Caminar sobre una estructura que ha soportado el paso de los siglos y el peso de imperios no es algo que se pueda hacer todos los días. Sentir bajo los pies las mismas piedras que pisaron los ejércitos de Augusto.
En España, el patrimonio no es algo que se contempla sólo en vitrinas. Es algo que se pisa, se cruza y se vive.
Esta es una joya arquitectónica que desafía al tiempo y que se alza imponente como la construcción más importante que ha llegado hasta nuestros días.
Un viaje al pasado
España es, sin duda, un museo al aire libre. Nuestra geografía está salpicada de vestigios romanos que van desde teatros en los que aún se representa Séneca hasta murallas que rodean ciudades enteras.
Sin embargo, existe una infraestructura que destaca por encima de todas por conservar su estado casi intacto. No se trata sólo de una obra funcional. Es un símbolo de la ingeniería civil que cambió para siempre la comunicación en la Península Ibérica.
El Puente Romano de Mérida, en Extremadura.
Este monumento no sólo es una pieza de nuestra historia nacional, sino que su valor es universal. Por ello, la UNESCO le ha otorgado el título de Patrimonio de la Humanidad. Un recordatorio de que, cuando los romanos construían, lo hacían con la mirada puesta en la eternidad.
Esta impresionante obra es el Puente Romano de Mérida, en Extremadura. Se alza sobre el río Guadiana y es considerado el puente de la antigüedad más largo que se conserva.
Con casi 800 metros de longitud, esta construcción fue el origen de la ciudad de Augusta Emerita. Hoy, sigue siendo el orgullo de todos los emeritenses y un paso obligado para cualquier amante de la historia.
El puente de Mérida fue construido en el siglo I a. C. Fecha que coincide con la fundación de la colonia por orden del emperador Augusto. Su fecha era estratégica.

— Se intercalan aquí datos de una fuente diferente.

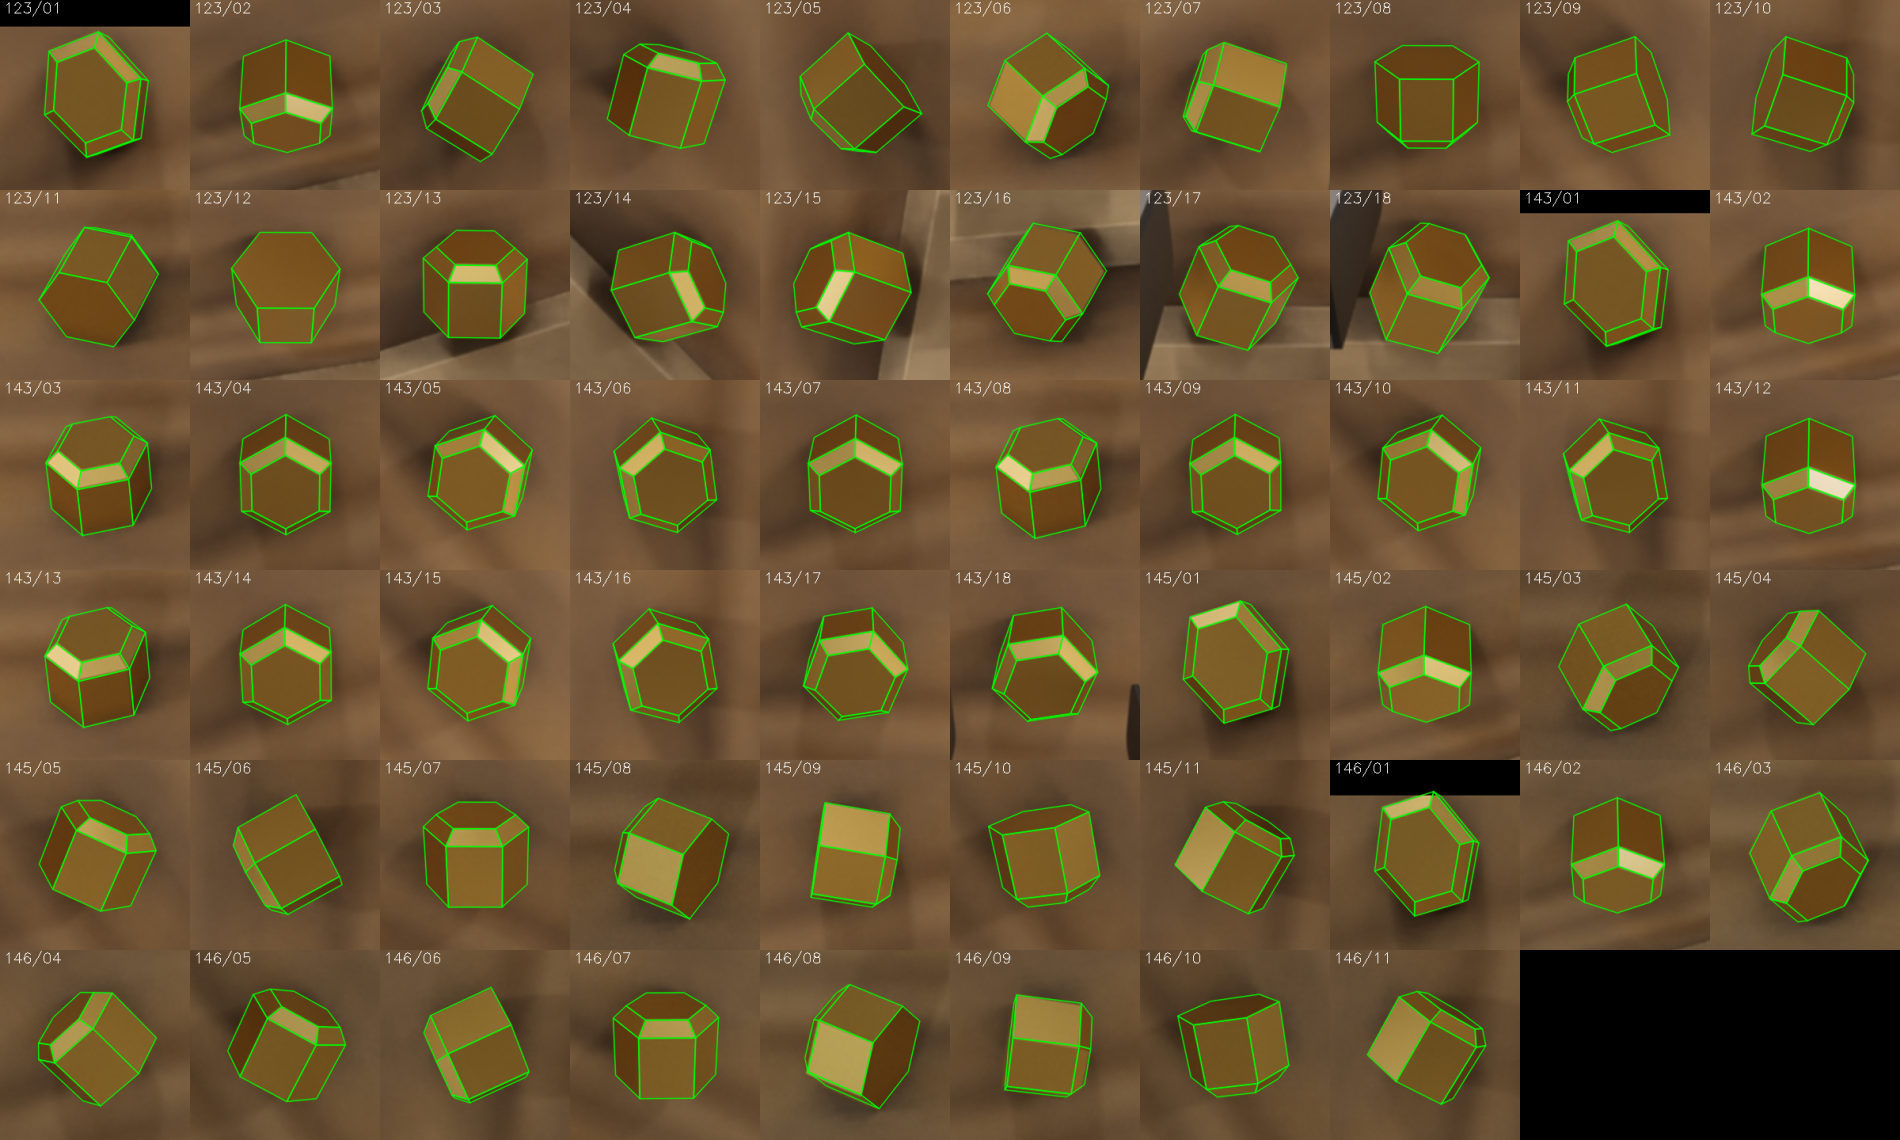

Permitía el paso de la Vía de la Plata, una de las arterias comerciales y militares más importantes del Imperio.
El guardián del Guadiana
Una de las curiosidades más fascinantes de este puente es su sistema de "tajamares". Los ingenieros romanos, a sabiendas de la fuerza del Guadiana en épocas de lluvias, diseñaron unos salientes en los pilares que cortan la corriente del agua. Reduciendo así la presión sobre la estructura.
Además, el puente con "aliviaderos", unos pequeños arcos situados en la parte superior de las pilas que permiten que el agua pase a través del propio puente cuando el nivel del río sube demasiado, evitando que este termine colapsando.
Otra curiosidad que suele sorprender a los visitantes es su resistencia moderna. Aunque hoy se recorre a pie disfrutando de un paseo romántico o cultural, el Puente Romano de Mérida estuvo abierto al tráfico en 1991.
Durante casi dos milenios, este puente soportó carros, caballos, carruajes y camiones y automóviles, demostrando que la arquitectura romana es, posiblemente, la más duradera de la historia de la humanidad.
Hoy en día, el puente forma parte del espectacular conjunto arqueológico de Mérida. Al cruzarle, el visitante no sólo atraviesa el río, sino que viaja en el tiempo hacia la Alcazaba árabe, que aprovecha parte de la estructura romana para su defensa.
Este es un lugar donde las capas de la historia –romana, visigoda, árabe y cristiana– se superponen con una armonía sobrecogedora.
El Puente Romano de Mérida, en Extremadura.
Por ello, si buscas una escapada que combine cultura, belleza del paisaje y la sensación de tocar la eternidad, Extremadura guarda este puente que conecta con nuestro pasado.
Mérida demuestra que España sigue siendo la guardiana de los tesoros mejor conservados del Imperio Romano.